Apple’s iPhone 17 lineup is widely expected to include a new iPhone with some radical new design goals. The most important of which is a thickness of 6mm or less, about 25 percent thinner than the iPhone 16. Most have taken to calling this phone the “iPhone 17 Air,” though analysts have referred to it as the iPhone 17 Slim.
According to a new report in usually-reliable The Information that cites “multiple sources,” Apple is going to have to make a few compromises in order to meet its goals of producing the thinnest iPhone of all time. At less than 6mm, it will be even thinner than the iPhone 6, which currently holds the iPhone thinness record at 6.9mm.
First, it will be made of aluminum rather than titanium/steel. In fact, the entire iPhone 17 lineup is said to be switching to aluminum frames and bodies, rather than steel frames and aluminum. Frankly, it’s a good move—the advantages of titanium are overblown for an iPhone, and most iPhone 15 Pro or 16 Pro owners wouldn’t even realize it was titanium if they weren’t told.

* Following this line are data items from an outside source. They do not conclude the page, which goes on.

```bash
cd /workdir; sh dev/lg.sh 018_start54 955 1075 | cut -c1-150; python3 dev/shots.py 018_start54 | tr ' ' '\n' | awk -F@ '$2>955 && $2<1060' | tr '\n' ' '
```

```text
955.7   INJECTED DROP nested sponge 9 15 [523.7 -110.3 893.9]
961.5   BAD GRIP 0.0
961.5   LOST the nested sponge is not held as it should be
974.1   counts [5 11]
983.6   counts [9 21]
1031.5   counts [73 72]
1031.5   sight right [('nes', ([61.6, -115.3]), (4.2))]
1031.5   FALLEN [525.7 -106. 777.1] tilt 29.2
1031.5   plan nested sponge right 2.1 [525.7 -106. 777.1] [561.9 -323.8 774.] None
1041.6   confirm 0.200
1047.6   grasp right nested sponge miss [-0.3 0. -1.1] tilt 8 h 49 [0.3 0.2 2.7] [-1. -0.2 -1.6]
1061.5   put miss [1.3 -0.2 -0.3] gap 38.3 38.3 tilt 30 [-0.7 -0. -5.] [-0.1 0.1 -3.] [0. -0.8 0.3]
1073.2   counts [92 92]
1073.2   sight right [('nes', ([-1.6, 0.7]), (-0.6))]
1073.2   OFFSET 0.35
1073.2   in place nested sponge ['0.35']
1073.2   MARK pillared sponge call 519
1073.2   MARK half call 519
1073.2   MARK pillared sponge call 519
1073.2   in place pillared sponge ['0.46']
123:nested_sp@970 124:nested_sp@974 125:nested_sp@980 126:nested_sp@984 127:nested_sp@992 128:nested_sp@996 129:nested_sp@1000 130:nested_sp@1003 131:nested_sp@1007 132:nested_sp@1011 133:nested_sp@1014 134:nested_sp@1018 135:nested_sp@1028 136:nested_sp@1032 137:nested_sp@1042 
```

Apple seems to be willing to make significant compromises to slim down this particular iPhone 17 variant. For those who want a more full-featured iPhone with a little more heft to it, there will still be the standard iPhone 17 and the iPhone 17 Pro and Pro Max to choose from.
Speaking of the iPhone 17 Pro, the Information’s report also claims the Pro models will switch to a part-aluminum, part-glass design, with the top half made of aluminum and the bottom made of glass. The phones will also reportedly feature a “rectangular camera bump made of aluminum” as opposed to the square glass bump on the last several iPhones. The whole thing sounds similar to the Google Pixel, which originally had a half-glass, half-aluminum design but has adopted a unique “camera bar” design in recent years.